En la imagen un hombre cenital, de smoking negro remedo caricaturesco y subdesarrollado de un Frank Sinatra en estado postraumático, intenta entonar una melodía que desconoce y susurra a destiempo una letra que no sabe. Al girar la improvisada cámara se observa a sus aparatosas fans que también cantan o al menos lo intentan, en una especie de delirio aún más penoso que el del intérprete referido. Están tan brillosas…. todo se asemeja a un paso de comedia de la revista porteña con su grupo de vedettes en franca decadencia, algunas por la edad otras por lo recargado de sus atuendos con turbantes floridos o piedras en la frente y se deshacen en movimientos ondulantes. Cuando le acercan un micrófono a la que más se contonea,  es allí donde la vergüenza ajena invade.

Todo los detalles del grotesco han sido calculados cuidadosamente para mostrarse caros y abundantes. Tampoco faltaron a la cita guardaespaldas y cantantes  de profesión que disimulan la ignorancia en materia musical del personaje central, pero la situación tiene una carencia de charme y gusto refinado total, es una especie de fiesta anual del magnate de la grasa, una en la que se nota que el dinero no compra el buen gusto y que ser rico no es sinónimo de finura. Eso es así y ni muriendo y volviendo a nacer cambia la situación, esa pincelada se desarrolla durante generaciones y se lleva naturalmente, es intangible y no cuantificable pero son en estas ocasiones donde se nota, vaya si se nota.

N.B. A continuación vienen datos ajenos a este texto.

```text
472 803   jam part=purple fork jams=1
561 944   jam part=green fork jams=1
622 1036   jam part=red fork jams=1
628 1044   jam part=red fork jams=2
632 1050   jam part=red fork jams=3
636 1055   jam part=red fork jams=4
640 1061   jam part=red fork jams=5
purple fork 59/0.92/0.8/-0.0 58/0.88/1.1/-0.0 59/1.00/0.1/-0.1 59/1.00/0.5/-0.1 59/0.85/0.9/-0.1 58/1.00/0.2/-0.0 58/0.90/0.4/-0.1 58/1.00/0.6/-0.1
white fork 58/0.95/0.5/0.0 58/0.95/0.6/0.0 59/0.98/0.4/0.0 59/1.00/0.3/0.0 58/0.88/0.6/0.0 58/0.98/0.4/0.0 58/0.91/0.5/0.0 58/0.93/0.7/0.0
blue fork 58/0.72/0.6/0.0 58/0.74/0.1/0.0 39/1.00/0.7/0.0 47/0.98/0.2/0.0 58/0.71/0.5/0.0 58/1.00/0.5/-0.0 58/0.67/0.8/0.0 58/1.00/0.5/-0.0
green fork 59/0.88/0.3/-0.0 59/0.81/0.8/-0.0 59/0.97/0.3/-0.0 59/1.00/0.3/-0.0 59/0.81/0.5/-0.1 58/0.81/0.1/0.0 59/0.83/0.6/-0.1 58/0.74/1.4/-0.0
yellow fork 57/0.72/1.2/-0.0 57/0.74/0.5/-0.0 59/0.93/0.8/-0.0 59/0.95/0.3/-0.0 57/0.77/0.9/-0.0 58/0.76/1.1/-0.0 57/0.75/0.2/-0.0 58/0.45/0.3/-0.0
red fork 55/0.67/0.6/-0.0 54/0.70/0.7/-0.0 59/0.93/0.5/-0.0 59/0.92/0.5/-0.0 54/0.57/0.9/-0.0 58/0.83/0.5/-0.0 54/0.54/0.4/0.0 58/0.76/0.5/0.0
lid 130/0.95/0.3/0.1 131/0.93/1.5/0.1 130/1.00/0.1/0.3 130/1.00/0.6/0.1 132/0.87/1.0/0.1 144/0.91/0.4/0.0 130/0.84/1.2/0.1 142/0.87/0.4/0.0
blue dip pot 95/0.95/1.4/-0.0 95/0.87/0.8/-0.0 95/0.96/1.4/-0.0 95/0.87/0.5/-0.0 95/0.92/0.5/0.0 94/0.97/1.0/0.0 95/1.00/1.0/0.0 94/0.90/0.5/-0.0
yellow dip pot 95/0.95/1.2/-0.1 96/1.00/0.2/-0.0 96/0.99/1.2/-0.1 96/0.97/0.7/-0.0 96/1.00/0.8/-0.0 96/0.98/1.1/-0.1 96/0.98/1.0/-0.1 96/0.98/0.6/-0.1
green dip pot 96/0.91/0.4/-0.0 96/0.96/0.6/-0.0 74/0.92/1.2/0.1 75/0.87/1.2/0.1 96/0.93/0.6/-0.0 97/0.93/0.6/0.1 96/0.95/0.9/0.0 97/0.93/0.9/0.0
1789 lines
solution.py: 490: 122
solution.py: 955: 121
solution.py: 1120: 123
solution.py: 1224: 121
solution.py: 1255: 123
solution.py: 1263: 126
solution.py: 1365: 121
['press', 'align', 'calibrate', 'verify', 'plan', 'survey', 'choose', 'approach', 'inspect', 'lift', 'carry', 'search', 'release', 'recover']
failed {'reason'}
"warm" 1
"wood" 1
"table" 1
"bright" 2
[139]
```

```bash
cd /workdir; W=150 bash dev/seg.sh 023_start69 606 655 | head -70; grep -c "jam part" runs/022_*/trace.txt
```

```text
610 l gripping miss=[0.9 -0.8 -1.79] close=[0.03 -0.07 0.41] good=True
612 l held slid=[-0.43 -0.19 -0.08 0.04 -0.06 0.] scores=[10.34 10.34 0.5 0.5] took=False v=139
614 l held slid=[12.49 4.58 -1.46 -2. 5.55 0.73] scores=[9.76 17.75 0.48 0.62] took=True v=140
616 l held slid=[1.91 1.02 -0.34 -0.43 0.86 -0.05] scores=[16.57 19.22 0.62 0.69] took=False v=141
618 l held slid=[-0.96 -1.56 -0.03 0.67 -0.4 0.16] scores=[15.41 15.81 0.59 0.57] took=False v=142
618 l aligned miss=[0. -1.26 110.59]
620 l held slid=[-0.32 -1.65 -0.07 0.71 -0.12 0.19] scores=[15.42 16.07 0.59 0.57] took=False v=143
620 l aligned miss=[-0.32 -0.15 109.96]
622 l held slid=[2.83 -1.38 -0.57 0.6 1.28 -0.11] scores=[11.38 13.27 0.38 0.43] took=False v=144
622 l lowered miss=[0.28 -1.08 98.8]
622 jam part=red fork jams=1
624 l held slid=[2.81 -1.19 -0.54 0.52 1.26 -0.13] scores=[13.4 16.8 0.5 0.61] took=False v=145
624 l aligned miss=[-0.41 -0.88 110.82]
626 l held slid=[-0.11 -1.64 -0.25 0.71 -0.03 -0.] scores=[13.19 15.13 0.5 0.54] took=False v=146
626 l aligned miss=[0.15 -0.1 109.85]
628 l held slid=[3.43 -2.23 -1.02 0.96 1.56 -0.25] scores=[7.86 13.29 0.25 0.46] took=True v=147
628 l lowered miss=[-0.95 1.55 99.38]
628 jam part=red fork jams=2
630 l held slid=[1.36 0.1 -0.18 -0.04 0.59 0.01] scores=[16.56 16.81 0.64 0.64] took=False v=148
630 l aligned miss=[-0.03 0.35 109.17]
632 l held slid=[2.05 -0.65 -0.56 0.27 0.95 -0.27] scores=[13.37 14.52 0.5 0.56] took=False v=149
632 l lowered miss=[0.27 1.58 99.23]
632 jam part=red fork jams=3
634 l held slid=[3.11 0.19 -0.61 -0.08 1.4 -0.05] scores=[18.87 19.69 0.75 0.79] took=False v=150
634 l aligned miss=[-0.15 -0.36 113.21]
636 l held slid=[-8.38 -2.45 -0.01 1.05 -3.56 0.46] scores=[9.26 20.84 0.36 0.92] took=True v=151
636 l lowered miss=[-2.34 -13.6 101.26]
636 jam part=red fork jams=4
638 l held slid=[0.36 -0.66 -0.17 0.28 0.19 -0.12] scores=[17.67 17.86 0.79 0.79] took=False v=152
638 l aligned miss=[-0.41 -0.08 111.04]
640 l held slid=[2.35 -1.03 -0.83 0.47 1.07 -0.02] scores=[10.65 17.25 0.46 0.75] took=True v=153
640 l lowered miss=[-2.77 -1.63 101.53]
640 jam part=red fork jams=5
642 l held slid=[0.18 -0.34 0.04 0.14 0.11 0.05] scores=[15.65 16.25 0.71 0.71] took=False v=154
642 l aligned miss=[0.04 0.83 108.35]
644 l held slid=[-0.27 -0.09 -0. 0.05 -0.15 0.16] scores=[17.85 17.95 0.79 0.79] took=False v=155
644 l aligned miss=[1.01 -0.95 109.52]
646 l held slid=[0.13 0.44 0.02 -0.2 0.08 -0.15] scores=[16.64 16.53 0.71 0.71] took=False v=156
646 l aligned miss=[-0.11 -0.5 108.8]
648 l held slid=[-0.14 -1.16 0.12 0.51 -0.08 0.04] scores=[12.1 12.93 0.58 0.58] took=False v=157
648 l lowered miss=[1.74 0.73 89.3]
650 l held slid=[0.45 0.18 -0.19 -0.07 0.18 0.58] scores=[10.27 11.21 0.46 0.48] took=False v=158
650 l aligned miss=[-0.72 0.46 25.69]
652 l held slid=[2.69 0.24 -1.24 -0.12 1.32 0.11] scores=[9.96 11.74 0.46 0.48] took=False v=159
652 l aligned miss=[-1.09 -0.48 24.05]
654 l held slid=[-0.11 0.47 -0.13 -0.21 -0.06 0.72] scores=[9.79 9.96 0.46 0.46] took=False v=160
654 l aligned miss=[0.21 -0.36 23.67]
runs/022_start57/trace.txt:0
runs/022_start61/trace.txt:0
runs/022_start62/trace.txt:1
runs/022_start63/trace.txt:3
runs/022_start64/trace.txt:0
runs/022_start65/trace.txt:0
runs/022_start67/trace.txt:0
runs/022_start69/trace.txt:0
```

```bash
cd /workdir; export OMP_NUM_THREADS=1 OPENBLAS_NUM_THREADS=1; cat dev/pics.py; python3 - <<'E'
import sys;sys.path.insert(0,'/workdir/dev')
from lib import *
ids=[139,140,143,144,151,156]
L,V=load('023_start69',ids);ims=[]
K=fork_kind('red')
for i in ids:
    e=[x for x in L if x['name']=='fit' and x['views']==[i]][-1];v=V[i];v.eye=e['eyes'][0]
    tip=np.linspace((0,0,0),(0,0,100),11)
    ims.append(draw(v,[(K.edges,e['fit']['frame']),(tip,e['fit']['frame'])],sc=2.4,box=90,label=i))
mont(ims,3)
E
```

Completan la imagen a la siniestra del desafinado, un joven de rostro abuenado  con un peinado demodé careciente también de conocimiento y afinación, trémulo en sus movimientos. Allí dentro todo parece perfecto, alegre y exuberante, sin embargo afuera arrecia el hambre, no hay luces y lo que sobra es la miseria, todo tiene una especie de semejanza con el “Tropicana”, un cabaret cubano que hoy funciona como una cooperativa de trabajo en la que los lugareños mantienen su fuente de trabajo cociendo y recociendo una y otra vez sus aparatosos disfraces para salir cada noche a brindar un nuevo espectáculo, la imagen general  es esa, la de un cabaret decadente pero caro, muy caro.

Mirando atentamente las instantáneas que arrojan cada cuadro de la filmación (termino antiguo si los hay) y viendo la cara de sus protagonistas, puede uno caer en la cuenta de que todos o casi todos son ricos pero no poseen fortuna alguna y hay algo que sí parece ser una constante en los presentes, algo que se desprende del propio cónclave por las calidades humanas de sus convidados, algunos como actores principales, otros adláteres bufones. TODOS TIENEN PRECIO, PERO NINGUNO POSEE VALOR.